Given:
Dante's rectangular sign has a perimeter of 96 centimeters, and the width is half of the length.
The dimensions of Megan's sign are half the dimensions of Dante's sign.
To find:
The area of Megan's rectangular sign.
Solution:
Let length of Dante's rectangular sign be x.
[tex]width=\dfrac{1}{2}x[/tex]
Perimeter of a rectangle = 2(length + width)
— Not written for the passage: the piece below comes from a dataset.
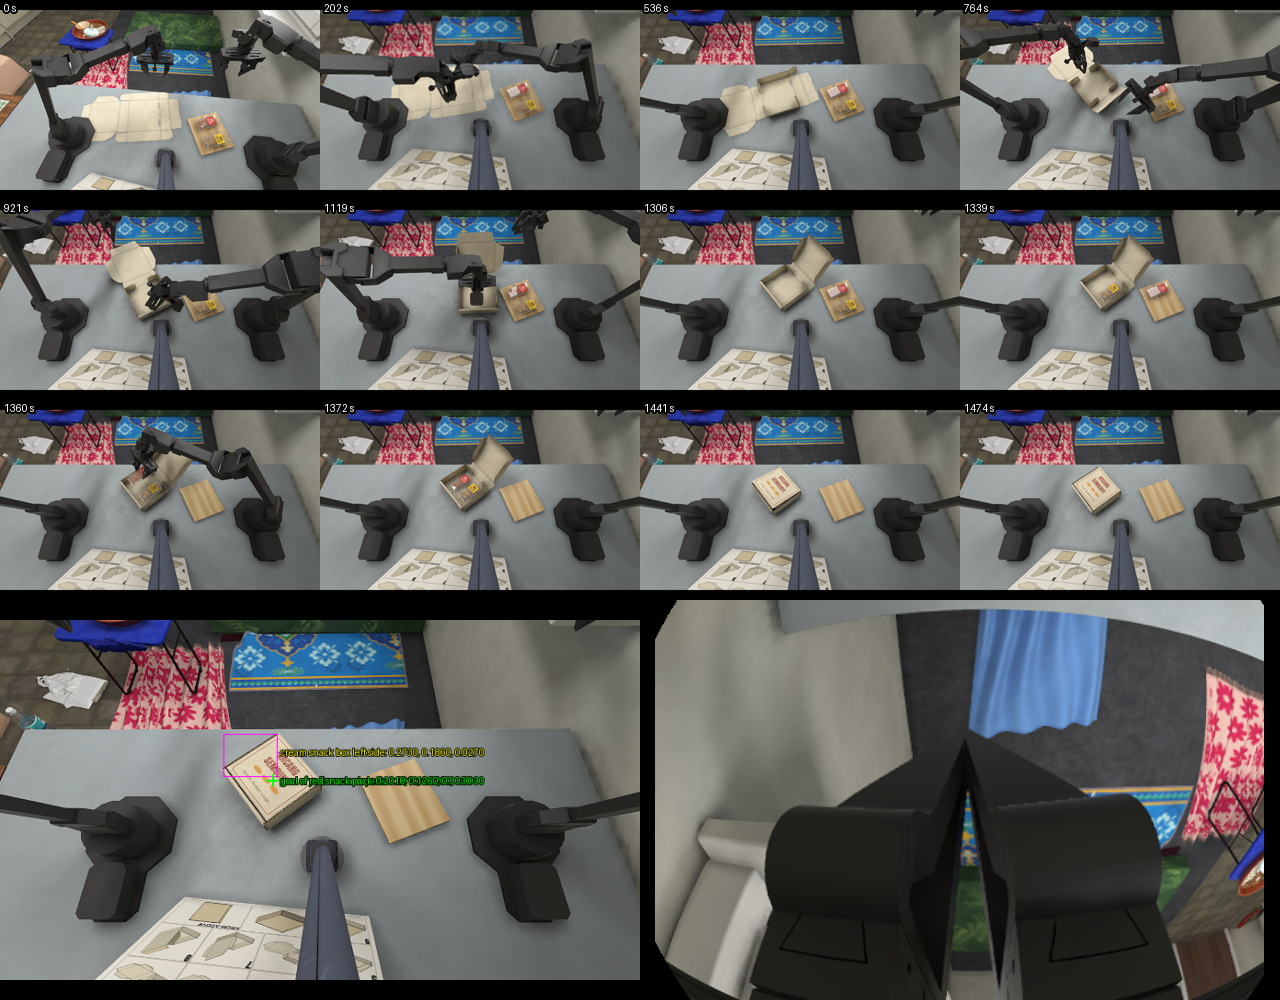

Perimeter of 96 centimeters. So,
[tex]2(x+\dfrac{1}{2}x)=96[/tex]
[tex]2(\dfrac{3}{2}x)=96[/tex]
[tex]3x=96[/tex]
Divide both sides by 3.
[tex]x=32[/tex]
So,
[tex]Length = 32[/tex] cm
[tex]width=\dfrac{1}{2}(32)=16[/tex] cm
The dimensions of Megan's sign are half the dimensions of Dante's sign.
So, dimensions of Megan's sign are 16 cm and 8 cm.
Area of a rectangle = length × width
Area of Megan's rectangular sign is
[tex]Area=16\times 8[/tex]
[tex]Area=128[/tex]
Therefore, the area of Megan's rectangular sign is 128 cm².